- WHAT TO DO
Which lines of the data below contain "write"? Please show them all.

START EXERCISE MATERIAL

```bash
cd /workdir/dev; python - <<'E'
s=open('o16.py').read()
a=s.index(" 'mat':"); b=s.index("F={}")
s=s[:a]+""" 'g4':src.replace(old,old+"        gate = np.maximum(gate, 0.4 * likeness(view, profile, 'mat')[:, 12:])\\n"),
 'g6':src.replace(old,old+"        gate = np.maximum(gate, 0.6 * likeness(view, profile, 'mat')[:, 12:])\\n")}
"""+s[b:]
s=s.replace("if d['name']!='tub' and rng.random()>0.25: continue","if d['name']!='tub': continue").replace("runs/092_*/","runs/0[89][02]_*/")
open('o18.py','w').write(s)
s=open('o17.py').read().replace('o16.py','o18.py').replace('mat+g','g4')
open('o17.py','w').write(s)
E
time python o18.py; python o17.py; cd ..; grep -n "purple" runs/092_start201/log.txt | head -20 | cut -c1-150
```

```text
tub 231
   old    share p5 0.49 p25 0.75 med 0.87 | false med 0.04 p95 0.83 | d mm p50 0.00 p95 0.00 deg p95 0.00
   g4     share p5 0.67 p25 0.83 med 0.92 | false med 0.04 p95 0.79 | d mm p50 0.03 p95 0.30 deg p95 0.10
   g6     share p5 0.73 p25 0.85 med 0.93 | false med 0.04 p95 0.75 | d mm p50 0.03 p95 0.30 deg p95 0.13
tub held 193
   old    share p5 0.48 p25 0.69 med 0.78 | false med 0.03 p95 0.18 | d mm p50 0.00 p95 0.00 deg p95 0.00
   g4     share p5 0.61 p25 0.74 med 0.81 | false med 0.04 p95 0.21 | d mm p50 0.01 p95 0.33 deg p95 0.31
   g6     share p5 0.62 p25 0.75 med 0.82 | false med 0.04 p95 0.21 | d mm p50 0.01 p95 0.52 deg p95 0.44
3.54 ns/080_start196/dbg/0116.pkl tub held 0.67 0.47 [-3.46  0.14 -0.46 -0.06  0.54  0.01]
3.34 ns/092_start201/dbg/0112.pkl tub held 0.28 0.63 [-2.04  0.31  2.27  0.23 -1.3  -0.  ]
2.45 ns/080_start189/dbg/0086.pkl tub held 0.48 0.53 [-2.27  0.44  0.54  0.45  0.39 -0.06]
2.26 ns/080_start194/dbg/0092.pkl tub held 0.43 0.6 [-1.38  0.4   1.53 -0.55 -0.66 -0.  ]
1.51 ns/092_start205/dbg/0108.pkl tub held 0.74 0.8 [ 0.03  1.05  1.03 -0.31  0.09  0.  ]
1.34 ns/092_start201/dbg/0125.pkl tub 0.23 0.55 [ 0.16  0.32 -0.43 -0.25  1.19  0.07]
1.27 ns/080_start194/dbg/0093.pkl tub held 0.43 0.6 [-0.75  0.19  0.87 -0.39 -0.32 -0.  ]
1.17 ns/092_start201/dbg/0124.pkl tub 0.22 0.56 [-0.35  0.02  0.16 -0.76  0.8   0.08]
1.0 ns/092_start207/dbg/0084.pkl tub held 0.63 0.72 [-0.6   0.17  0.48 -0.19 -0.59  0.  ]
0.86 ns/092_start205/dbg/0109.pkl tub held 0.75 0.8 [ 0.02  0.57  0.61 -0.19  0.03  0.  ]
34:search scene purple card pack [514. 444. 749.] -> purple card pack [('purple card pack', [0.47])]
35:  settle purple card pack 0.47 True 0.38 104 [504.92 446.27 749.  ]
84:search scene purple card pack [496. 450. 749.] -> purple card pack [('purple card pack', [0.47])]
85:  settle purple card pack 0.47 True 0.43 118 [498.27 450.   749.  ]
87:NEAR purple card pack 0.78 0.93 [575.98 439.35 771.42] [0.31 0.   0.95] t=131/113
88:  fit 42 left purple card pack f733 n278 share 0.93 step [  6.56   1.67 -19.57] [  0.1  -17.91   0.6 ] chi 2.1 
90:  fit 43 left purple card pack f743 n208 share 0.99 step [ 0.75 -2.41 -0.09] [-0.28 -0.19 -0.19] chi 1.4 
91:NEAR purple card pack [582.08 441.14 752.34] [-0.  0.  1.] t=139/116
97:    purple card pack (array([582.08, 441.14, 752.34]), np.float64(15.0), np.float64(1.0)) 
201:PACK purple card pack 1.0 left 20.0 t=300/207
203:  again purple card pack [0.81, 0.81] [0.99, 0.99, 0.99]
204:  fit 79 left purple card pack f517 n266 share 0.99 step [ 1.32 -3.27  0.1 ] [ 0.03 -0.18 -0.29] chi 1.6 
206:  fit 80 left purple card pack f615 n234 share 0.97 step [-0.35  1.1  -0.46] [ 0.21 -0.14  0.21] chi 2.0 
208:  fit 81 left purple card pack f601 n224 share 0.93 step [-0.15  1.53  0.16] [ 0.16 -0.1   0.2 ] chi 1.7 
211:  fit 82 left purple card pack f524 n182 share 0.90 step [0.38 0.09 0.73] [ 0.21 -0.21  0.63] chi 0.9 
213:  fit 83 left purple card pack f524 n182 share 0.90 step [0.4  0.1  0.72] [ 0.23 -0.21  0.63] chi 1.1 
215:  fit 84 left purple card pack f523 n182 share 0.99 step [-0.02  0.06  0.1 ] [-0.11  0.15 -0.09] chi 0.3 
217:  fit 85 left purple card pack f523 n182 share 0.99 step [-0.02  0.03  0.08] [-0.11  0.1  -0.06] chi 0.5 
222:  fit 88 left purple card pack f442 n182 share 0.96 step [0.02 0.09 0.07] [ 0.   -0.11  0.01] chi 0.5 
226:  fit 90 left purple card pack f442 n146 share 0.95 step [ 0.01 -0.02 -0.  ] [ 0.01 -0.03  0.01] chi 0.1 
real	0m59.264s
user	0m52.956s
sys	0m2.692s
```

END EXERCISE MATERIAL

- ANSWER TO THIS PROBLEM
open('o18.py','w').write(s)
open('o17.py','w').write(s)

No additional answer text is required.